Exceptionnel ! Que dire de plus après une année 2016 comme celle-ci ? Le 6 novembre dernier, sur la piste d’Angerville, Victor Compère (et ses coéquipiers) s’est classé 4e de la dernière endurance du championnat de France, ce qui lui a permis de décrocher le titre de champion, le 5e titre de cette année 2016. « C’est ma plus belle saison en Kart », affirme le pilote essonnien. Notamment champion du monde, champion de Belgique et champion de France en sprint, ainsi que champion de France ou encore 2e des 24h du Mans en Endurance, Victor Compère réalise une saison 2016 hors du commun.

Son parcours

« C’est une histoire de famille », débute l’intéressé au moment de retracer son parcours. Avec un père et deux frères fans de Karting, difficile pour Victor de ne pas se prendre au jeu. C’est dès l’âge de deux ans qu’il accompagne son frère aîné Alexandre, notamment vainqueur des 24h en 2001, sur les circuits de karting. Trois ans plus tard, c’est à son tour de conduire. « J’ai commencé à 5 ans sur les parkings de la société de papa », s’amuse-t-il ensuite. Pour lui, la compétition ne commencera qu’à ses huit ans. Licencié à l’ASK Rosny 93, tout comme son frère aîné, Victor n’avait encore pour objectif que le loisir. Très rapidement cependant, il a su qu’il en ferait son métier. « Mon père m’a donné les moyens et les sponsors pour y arriver ».

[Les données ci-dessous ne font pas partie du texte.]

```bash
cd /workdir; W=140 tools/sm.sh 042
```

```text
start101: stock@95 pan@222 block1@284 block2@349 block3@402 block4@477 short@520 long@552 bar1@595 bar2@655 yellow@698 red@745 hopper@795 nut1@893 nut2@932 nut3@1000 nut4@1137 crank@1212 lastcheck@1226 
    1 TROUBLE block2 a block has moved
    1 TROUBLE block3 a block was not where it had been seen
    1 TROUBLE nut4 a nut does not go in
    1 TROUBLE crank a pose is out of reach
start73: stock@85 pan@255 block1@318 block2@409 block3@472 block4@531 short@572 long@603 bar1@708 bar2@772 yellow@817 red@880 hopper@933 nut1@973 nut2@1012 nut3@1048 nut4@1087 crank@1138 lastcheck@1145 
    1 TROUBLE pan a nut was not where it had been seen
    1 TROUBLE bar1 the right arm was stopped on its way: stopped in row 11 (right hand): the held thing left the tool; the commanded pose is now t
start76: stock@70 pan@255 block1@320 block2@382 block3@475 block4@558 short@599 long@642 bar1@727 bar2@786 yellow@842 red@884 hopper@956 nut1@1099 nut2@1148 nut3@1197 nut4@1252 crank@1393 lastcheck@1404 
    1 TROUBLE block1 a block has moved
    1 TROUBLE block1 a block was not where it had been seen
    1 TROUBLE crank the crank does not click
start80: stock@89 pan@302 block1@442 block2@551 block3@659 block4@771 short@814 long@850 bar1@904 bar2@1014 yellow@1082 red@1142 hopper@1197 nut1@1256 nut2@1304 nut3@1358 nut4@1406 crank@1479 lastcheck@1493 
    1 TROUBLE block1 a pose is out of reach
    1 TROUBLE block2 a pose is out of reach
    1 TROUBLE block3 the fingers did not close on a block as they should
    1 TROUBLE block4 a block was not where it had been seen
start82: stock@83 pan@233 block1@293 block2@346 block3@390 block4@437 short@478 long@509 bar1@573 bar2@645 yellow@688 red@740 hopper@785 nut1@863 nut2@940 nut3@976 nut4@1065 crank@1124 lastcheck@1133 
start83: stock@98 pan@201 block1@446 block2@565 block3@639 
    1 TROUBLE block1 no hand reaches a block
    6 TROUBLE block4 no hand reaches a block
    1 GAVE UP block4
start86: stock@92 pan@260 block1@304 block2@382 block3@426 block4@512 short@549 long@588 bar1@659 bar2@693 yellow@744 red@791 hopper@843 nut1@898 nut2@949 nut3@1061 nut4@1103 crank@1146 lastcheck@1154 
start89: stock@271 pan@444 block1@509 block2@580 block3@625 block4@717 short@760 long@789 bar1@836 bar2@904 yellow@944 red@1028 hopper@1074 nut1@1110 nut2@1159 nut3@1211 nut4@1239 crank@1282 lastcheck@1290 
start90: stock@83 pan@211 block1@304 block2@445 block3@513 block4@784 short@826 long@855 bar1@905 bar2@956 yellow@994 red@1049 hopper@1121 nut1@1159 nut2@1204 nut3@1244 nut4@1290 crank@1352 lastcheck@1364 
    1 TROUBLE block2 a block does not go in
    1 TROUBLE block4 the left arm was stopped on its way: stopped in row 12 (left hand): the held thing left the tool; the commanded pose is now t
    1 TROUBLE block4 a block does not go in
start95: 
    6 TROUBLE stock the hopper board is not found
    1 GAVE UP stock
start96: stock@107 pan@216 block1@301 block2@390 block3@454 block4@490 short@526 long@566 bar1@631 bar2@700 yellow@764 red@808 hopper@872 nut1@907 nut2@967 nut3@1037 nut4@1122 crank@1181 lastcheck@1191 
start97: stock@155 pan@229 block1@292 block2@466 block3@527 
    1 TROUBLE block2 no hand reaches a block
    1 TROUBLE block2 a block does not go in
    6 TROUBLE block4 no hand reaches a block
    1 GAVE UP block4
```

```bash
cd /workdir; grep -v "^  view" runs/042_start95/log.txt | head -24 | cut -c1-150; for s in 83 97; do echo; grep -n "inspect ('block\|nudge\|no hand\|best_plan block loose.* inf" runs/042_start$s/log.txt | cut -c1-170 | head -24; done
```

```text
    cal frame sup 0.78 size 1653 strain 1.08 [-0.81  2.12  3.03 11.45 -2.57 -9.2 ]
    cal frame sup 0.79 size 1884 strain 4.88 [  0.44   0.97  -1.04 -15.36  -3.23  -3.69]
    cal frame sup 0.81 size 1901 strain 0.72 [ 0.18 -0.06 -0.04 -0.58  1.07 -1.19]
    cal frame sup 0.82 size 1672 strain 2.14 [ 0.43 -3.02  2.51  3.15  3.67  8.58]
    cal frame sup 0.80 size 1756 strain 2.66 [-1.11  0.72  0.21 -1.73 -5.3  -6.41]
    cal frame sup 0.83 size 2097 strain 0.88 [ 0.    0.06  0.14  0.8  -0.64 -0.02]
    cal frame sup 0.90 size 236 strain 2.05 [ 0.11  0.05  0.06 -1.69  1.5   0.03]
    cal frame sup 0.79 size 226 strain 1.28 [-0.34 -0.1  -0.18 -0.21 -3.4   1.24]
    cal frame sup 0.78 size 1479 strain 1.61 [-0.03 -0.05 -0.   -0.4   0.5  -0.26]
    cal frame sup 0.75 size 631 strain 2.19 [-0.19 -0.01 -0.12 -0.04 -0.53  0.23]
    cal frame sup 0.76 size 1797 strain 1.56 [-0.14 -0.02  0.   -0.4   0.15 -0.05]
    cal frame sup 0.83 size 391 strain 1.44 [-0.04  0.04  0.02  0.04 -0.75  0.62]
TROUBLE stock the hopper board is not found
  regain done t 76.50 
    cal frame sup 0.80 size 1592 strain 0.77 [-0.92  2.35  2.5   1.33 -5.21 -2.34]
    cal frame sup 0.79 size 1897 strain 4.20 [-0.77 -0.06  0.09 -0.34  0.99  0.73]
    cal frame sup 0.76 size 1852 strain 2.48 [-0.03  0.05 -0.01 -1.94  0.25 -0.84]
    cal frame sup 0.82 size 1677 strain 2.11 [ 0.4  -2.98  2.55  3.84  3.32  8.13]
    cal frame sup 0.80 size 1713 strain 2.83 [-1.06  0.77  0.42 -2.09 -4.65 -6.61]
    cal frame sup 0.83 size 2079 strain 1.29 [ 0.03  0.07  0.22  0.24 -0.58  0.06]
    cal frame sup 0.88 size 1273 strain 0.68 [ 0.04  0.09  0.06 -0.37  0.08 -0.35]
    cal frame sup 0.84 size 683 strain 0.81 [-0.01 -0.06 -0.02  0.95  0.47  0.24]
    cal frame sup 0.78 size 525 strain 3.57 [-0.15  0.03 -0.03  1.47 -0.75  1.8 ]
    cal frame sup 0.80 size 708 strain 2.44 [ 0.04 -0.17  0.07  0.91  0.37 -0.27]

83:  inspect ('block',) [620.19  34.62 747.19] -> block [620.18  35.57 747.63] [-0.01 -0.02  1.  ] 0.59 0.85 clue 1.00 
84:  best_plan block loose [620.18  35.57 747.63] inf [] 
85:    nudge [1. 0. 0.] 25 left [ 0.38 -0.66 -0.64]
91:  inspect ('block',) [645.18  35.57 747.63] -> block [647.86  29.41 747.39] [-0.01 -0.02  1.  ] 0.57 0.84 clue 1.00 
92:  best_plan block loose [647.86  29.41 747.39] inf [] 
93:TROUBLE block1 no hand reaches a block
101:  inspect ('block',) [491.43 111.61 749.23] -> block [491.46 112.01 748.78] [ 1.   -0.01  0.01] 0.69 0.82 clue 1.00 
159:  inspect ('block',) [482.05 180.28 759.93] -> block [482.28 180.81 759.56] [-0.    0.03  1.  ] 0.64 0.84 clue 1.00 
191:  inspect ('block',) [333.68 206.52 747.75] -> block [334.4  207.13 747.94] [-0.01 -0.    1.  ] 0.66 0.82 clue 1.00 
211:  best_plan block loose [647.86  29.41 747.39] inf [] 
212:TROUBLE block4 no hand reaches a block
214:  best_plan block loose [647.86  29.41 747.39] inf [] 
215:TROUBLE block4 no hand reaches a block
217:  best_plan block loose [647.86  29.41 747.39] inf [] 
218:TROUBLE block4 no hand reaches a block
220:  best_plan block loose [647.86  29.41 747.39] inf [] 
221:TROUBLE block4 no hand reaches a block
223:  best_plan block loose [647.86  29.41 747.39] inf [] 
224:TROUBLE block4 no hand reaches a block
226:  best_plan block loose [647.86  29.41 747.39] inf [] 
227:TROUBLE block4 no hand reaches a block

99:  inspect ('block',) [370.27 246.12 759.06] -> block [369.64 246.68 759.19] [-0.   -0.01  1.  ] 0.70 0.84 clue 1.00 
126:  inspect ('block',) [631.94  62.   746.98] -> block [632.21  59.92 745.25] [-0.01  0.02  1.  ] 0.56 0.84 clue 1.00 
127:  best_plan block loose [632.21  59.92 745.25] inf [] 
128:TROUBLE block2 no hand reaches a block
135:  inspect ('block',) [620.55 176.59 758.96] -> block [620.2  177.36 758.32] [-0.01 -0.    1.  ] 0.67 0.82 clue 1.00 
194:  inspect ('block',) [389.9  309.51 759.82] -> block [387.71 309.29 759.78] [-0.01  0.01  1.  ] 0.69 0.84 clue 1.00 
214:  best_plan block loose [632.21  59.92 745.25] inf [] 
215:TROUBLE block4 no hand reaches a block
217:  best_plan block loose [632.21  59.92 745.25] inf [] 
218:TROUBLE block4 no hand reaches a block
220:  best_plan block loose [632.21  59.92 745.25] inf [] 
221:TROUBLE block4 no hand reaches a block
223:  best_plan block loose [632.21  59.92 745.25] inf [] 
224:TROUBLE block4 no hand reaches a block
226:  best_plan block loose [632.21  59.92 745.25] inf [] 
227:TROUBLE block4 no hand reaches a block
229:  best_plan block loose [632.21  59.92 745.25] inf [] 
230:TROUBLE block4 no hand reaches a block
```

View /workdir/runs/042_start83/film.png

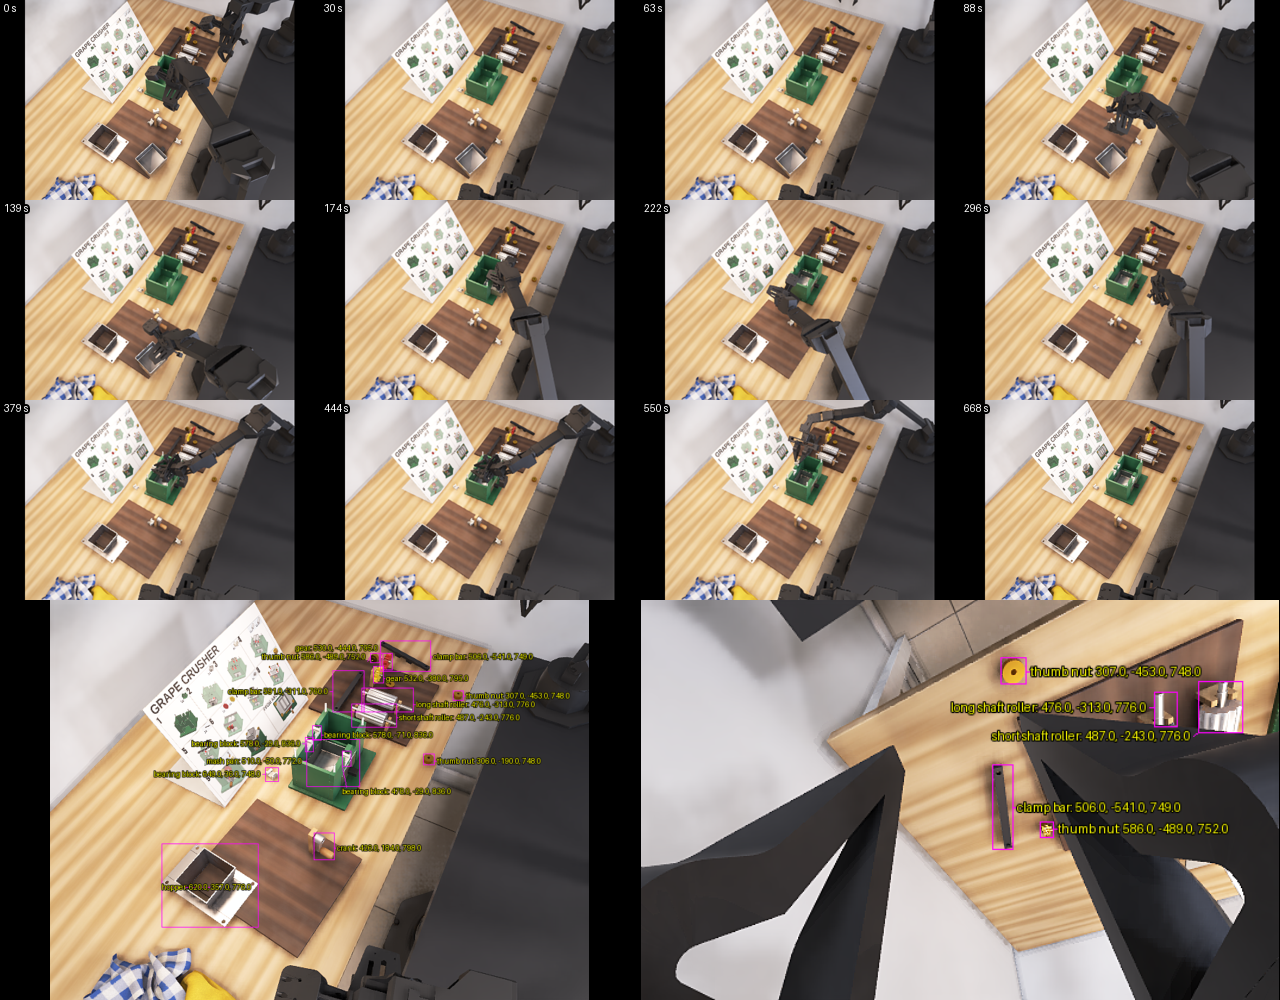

A 10 ans déjà, Victor obtient des premiers résultats prometteurs. Sa formation, si son père y est pour beaucoup, c’est à Didier Durand (Didier Sport System) qu’il l’a doit réellement. Pilote pendant 5 ans dans la structure, c’est là qu’il parvient à enchaîner les performances en finissant notamment 2ème de la French Cup KF3, ou encore en remportant la Coupe des Champions El Vendrell KF2. Si les prises de positions de sa team le poussent à changer d’horizon, il réintégrera l’équipe en 2015 notamment pour se rapprocher de sa famille.

Ses objectifs

S’il avoue préférer le sprint à l’endurance, Victor a eu le talent nécessaire pour combiner les deux disciplines dès son plus jeune âge. Cette année 2016 a été une année phare pour le jeune pilote. Ultra-performant en sprint, il a aussi pu intégrer la célèbre équipe d’endurance Sarthe-RTKF, dominatrice des 24h du Mans depuis une quinzaine d’années, et octuple vainqueur de l’épreuve. « C’est une grande fierté de travailler avec RTKF et avec les frères Boulineau (motoristes) », se satisfait Victor. « Je ne le connaissais pas trop, mais je ne peux parler qu’en bien de lui, et de sa famille », affirme Claude Jamin, le team-manager, qui souligne lui aussi l’importance des frères Boulineau. « Il a un comportement humain . C’est un garçon qui en veut, qui vit sa passion de pilote », poursuit le passionné de mécanique.

Pour sa prochaine saison, Victor est déjà quasiment fixé. Si RTKF se retire du monde du karting endurance, le Marcoussissien a semble-t-il déjà trouvé un point de chute. « Il est prévu qu’on fasse un équipage dans la catégorie reine de l’endurance », lâche, Sébastien Biélande, de l’équipe belge RSD Karting, uniquement vouée au sprint jusque-là. Une bonne nouvelle pour Victor qui est déjà en étroite collaboration avec son team-manager. « Il travaille avec moi à l’atelier. Il s’applique à 100% aussi bien à l’atelier que sur la piste », reconnait ce dernier, insistant sur son expérience et son intelligence de course.

L’avenir de Victor devrait donc s’inscrire chez RDS Karting, même si nul ne sait encore pour combien d’années. S’il lui reste de très belles années devant lui, le pilote de 21 ans a déjà en sa possession un palmarès fort respectable. Il n’en perd pas pour autant sa motivation. « Il faut concrétiser, valider les résultats, et notamment gagner le championnat d’Europe de sprint », se fixe-t-il. Lui qui rêvait de toucher la Formule 1 étant petit, nourrit désormais d’autres ambitions. « Ça coûte beaucoup d’argent de rouler en voiture », explique Sébastien Biélande. Son nouvel objectif serait d’ouvrir sa propre team de karting afin d’apporter son expérience aux plus jeunes. En attendant, le pensionnaire de l’ACO Karting continue de vivre de sa passion, sans jamais oublier de remercier sa famille, son mécano, et tous ceux qui le soutiennent depuis toutes ces années.